Are trademark surveys worth the cost?
The probative value of a comprehensive trademark survey rarely justifies its cost. Even a relatively inexpensive trademark survey of modest scope can be valuable to a court if:
- it is designed and conducted fairly;
- it measures the right issue;
- its importance is not overstated; and
- it is only one of a number of pieces of evidence relied on.
Owing to decades of experience and scientific knowledge, properly conducted trademark surveys can assess the perceptions of selected universes of consumers with reasonable accuracy. However, the question remains whether the probative value of a trademark survey justifies its cost. The survey will often support the judge’s common sense perception; or, if not, the judge will find ways to reduce its weight or exclude it. This is not a criticism of surveys – rather an observation of how judges tend to react to the results of surveys that they disagree with.
In Interflora v Marks and Spencer (1 and 2) a UK court found that anecdotal evidence from a number of witnesses “cannot stand proxy for the impression of the average consumer”. The court decided that:
- a party may conduct a pilot survey without permission, but at its own risk as to costs;
- no further survey may be adduced without the court’s permission and disclosure of the pilot survey; and
- no party may adduce evidence from survey respondents without the court’s permission.
Even though a survey may be technically admissible, the court must evaluate at an early stage whether it would be of ‘real value’ and whether its likely benefit would justify its cost.

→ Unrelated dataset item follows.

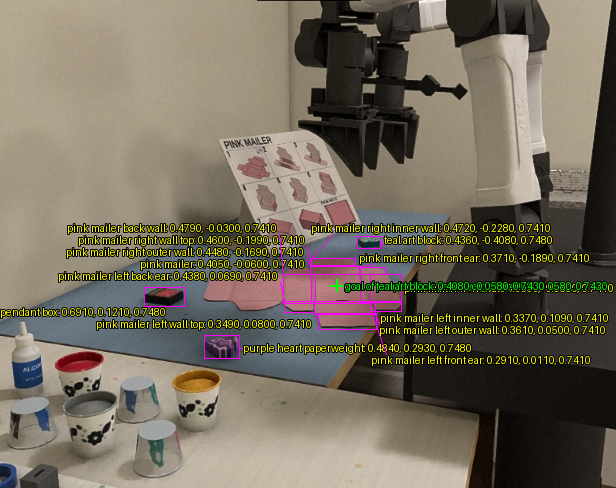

Masterpiece v Alavida is a leading Canadian Supreme Court case involving survey evidence. Writing for a unanimous court, Justice Rothstein referred to the following principles set out in R v Mohan in considering the admissibility of expert evidence in trademark cases:
- relevance;
- necessity in assisting the trier of fact;
- the absence of any exclusionary rule; and
- a properly qualified expert.
The judge emphasised that expert evidence must be necessary and not merely helpful, while an expert’s opinion must not be affected by the objectives of the party that retained the expert.
The court’s remarks do not mean that survey evidence has no place in trademark litigation. On the contrary, it is likely that in many cases the relevant universe of consumers may be unfamiliar to the trial judge, or the market addressed by the competing goods or services may be specialised and outside the knowledge of the trial judge. In addition, where the gap between the respective goods and services of the competing trademarks or the differences in the competing trademarks is sufficiently large, even experienced lawyers and judges might see no likelihood of confusion when significant confusion in fact may exist. Moreover, surveys are only one aspect of social science that can be used in proper cases to prove or disprove public perceptions relating to likelihood of confusion.
The tension between judges’ reluctance to give up deciding likelihood of confusion issues for themselves except in particular situations and the scientific approach to measuring consumer perceptions leads to a more fundamental question: whether the likelihood of confusion test ought to be supplanted with a system that more properly balances the rights of traders and the rights of the public to freedom of competition.